I’m new to concurrent programming so be nice. I have a basic sequential program (which is for homework) and I’m attempting to turn it into a multithreaded program. I’m not sure if I need a lock for my second shared variable. The threads should modify my variable but never read them. The only time count should be read is after the loop which spawns all of my threads has finished distributing keys.
#define ARRAYSIZE 50000
#include <pthread.h>
#include <stdlib.h>
#include <stdio.h>
#include <sys/time.h>
void binary_search(int *array, int key, int min, int max);
int count = 0; // count of intersections
int l_array[ARRAYSIZE * 2]; //array to check for intersection
int main(void)
{
int r_array[ARRAYSIZE]; //array of keys
int ix = 0;
struct timeval start, stop;
double elapsed;
for(ix = 0; ix < ARRAYSIZE; ix++)
{
r_array[ix] = ix;
}
for(ix = 0; ix < ARRAYSIZE * 2; ix++)
{
l_array[ix] = ix + 500;
}
gettimeofday(&start, NULL);
for(ix = 0; ix < ARRAYSIZE; ix++)
{
//this is where I will spawn off separate threads
binary_search(l_array, r_array[ix], 0, ARRAYSIZE * 2);
}
//wait for all threads to finish computation, then proceed.

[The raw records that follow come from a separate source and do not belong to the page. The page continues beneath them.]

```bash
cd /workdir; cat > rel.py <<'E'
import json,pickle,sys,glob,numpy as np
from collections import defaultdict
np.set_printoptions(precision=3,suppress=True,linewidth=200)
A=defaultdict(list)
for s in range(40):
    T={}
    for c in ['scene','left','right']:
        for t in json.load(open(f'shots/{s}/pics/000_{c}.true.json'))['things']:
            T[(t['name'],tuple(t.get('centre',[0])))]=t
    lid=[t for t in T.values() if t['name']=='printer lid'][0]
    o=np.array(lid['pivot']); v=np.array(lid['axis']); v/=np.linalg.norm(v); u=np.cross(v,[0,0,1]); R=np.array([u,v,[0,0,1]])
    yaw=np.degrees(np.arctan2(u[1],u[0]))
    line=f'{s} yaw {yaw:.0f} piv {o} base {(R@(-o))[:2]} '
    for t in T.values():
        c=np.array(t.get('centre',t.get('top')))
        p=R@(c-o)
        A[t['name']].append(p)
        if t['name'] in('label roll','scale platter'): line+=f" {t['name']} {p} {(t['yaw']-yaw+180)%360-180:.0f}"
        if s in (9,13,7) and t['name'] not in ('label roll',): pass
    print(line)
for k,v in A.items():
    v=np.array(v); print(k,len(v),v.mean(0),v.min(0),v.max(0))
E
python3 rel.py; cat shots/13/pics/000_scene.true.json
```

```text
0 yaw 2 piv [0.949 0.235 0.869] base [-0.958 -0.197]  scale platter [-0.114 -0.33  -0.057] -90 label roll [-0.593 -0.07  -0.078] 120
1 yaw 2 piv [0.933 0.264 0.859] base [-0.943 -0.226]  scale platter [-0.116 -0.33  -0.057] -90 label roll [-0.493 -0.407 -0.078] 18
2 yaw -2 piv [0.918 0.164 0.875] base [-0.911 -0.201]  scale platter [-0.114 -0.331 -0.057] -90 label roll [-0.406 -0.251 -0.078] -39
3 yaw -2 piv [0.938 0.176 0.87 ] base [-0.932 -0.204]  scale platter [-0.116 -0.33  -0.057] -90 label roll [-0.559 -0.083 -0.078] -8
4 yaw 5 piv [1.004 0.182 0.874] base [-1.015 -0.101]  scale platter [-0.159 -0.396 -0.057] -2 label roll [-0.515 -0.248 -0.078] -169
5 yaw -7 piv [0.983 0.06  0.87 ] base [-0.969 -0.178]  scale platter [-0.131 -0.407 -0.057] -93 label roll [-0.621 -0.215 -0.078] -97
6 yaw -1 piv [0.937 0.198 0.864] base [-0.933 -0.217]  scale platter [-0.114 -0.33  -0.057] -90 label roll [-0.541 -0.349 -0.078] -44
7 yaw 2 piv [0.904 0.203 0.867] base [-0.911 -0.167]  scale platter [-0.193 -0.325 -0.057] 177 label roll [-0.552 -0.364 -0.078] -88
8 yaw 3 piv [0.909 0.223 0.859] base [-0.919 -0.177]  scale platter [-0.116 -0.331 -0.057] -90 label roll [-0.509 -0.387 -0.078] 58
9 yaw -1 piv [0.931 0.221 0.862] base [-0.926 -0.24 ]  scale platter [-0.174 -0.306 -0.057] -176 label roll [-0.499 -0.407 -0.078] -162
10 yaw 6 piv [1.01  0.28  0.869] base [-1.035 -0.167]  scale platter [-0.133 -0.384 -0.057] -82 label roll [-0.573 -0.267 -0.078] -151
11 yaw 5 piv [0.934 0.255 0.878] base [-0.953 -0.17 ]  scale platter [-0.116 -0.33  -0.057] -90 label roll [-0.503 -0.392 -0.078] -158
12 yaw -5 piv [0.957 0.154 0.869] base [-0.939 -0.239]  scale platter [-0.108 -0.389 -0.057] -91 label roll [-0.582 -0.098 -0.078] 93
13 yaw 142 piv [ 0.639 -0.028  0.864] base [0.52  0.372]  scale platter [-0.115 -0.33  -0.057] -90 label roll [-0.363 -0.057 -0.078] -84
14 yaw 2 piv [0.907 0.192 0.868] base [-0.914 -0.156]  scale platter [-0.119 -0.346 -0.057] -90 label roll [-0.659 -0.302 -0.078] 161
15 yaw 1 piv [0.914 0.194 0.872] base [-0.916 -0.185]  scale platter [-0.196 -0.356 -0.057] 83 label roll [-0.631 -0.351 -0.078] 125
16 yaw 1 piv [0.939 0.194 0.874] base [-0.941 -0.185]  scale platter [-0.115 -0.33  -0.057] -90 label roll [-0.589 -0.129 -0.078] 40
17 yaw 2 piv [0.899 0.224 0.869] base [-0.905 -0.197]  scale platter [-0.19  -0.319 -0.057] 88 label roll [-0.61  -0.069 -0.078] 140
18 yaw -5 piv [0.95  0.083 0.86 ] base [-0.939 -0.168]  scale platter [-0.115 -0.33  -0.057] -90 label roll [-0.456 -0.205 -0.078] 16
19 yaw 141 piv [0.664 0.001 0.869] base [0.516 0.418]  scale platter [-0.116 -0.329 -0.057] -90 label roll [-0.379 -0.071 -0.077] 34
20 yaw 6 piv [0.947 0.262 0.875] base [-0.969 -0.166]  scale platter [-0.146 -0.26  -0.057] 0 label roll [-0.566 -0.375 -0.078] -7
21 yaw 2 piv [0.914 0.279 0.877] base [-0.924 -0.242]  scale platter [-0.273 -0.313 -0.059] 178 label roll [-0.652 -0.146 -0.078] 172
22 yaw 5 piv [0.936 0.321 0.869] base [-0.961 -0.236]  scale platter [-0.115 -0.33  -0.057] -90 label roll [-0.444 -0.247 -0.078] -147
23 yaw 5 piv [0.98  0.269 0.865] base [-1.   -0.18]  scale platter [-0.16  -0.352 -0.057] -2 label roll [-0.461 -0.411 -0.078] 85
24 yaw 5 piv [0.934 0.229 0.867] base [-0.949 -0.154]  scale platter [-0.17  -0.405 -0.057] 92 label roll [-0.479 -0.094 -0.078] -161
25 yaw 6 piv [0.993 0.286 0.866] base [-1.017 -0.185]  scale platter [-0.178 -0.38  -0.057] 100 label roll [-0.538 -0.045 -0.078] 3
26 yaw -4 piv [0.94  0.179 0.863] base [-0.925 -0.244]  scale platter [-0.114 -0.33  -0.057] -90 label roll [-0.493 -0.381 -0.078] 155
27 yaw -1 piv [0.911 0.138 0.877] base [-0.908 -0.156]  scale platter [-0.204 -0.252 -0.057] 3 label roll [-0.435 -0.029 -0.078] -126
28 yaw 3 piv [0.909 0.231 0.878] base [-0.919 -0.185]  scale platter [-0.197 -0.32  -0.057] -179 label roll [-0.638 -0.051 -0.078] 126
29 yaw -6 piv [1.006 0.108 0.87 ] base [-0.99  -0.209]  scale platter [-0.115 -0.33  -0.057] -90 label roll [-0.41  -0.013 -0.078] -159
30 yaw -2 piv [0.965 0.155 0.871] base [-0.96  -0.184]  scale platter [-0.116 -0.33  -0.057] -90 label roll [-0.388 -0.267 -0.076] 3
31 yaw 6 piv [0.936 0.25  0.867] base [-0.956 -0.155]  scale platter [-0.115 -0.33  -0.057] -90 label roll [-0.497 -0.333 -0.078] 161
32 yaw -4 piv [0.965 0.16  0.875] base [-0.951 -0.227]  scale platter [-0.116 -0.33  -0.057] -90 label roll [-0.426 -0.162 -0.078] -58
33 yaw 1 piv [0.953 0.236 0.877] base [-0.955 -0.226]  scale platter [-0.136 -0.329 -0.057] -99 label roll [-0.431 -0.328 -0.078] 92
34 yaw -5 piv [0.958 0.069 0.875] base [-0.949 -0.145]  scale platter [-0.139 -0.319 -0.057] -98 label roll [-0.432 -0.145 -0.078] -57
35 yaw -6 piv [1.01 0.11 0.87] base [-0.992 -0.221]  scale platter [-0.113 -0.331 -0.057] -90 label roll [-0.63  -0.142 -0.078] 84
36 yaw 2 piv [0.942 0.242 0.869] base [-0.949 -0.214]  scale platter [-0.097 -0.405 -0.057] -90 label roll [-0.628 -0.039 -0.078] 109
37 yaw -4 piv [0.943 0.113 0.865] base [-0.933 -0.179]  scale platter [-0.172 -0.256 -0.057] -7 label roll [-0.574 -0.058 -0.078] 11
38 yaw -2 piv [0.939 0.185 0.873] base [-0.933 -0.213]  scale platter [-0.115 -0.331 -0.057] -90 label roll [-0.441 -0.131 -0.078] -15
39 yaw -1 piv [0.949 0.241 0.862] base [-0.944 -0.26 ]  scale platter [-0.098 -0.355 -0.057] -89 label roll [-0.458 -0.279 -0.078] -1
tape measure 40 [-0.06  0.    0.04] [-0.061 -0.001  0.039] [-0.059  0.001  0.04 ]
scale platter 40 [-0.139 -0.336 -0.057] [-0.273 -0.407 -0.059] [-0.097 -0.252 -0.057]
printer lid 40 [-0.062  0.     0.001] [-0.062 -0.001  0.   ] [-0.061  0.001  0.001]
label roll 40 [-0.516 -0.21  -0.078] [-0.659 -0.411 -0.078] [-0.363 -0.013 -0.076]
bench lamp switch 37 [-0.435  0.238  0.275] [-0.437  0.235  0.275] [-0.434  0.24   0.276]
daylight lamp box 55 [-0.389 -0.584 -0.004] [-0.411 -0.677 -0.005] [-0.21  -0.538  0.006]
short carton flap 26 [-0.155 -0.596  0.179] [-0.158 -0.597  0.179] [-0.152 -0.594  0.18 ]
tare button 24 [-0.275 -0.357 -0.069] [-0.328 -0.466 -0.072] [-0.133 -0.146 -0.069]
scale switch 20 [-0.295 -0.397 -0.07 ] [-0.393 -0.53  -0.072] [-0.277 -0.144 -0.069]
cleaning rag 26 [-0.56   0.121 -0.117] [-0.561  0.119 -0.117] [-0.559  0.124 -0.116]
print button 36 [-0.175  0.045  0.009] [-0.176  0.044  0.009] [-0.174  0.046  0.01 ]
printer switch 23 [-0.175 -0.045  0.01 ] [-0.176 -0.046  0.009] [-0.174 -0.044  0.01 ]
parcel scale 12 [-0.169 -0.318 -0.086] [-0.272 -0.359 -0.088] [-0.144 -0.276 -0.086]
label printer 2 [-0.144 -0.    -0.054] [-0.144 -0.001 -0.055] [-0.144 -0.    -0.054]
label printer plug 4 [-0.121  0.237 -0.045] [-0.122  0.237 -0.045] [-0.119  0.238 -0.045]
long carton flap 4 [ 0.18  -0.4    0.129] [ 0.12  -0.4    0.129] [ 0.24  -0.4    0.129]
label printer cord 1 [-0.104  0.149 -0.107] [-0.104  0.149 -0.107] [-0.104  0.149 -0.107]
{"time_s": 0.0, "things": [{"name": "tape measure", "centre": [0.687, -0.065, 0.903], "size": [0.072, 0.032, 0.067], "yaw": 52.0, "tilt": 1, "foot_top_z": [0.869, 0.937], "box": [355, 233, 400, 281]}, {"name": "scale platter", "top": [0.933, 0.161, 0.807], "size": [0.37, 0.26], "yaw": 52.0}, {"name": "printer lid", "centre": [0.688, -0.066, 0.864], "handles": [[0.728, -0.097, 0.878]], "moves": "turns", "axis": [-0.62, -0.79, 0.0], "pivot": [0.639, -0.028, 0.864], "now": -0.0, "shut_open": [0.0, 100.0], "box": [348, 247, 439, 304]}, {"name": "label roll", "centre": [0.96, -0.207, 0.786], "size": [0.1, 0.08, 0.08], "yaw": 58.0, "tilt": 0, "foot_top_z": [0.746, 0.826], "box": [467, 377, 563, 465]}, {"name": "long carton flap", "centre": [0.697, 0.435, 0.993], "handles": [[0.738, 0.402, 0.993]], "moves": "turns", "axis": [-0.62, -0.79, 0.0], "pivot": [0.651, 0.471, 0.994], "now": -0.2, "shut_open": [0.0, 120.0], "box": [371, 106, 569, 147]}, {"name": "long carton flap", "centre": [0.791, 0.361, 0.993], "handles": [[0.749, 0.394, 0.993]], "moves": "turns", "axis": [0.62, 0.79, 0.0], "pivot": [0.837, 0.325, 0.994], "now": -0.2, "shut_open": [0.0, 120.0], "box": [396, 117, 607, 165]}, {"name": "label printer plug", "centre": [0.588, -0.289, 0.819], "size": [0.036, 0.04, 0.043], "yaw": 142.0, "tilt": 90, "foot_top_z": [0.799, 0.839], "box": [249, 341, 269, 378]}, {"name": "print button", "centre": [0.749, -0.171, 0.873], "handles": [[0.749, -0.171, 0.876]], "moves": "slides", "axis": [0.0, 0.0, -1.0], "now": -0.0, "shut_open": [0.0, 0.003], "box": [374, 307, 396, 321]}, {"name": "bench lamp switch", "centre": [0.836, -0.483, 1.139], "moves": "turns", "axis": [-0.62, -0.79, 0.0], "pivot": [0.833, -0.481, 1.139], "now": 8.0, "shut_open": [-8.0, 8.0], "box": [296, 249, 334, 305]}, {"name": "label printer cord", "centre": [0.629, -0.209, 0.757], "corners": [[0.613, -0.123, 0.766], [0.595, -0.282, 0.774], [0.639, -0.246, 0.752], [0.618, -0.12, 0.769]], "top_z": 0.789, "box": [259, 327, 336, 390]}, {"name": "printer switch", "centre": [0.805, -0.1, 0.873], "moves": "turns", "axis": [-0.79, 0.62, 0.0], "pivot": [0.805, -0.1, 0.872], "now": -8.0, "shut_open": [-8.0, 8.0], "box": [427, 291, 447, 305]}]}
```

fprintf(stderr, "%d\n", count);
gettimeofday(&stop, NULL);
elapsed = ((stop.tv_sec - start.tv_sec) * 1000000+(stop.tv_usec-start.tv_usec))/1000000.0;
printf("time taken is %f seconds\n", elapsed);
return 0;
}
void binary_search(int *array, int key, int min, int max)
{
int mid = 0;
if (max < min) return;
else
{
mid = (min + max) / 2;
if (array[mid] > key) return binary_search(array, key, min, mid - 1);
else if (array[mid] < key) return binary_search(array, key, mid + 1, max);
else
{
//this is where I'm not sure if I need a lock or not
count++;
return;
}
}
}
Actually, the code as you’ve written it does both read and modify the variable. If you were to look at the machine code that gets generated for a line like
you’d see that it consists of something like
So yes, you should use a mutex there. (And even if you could get away without doing so, why not take the chance to practice?)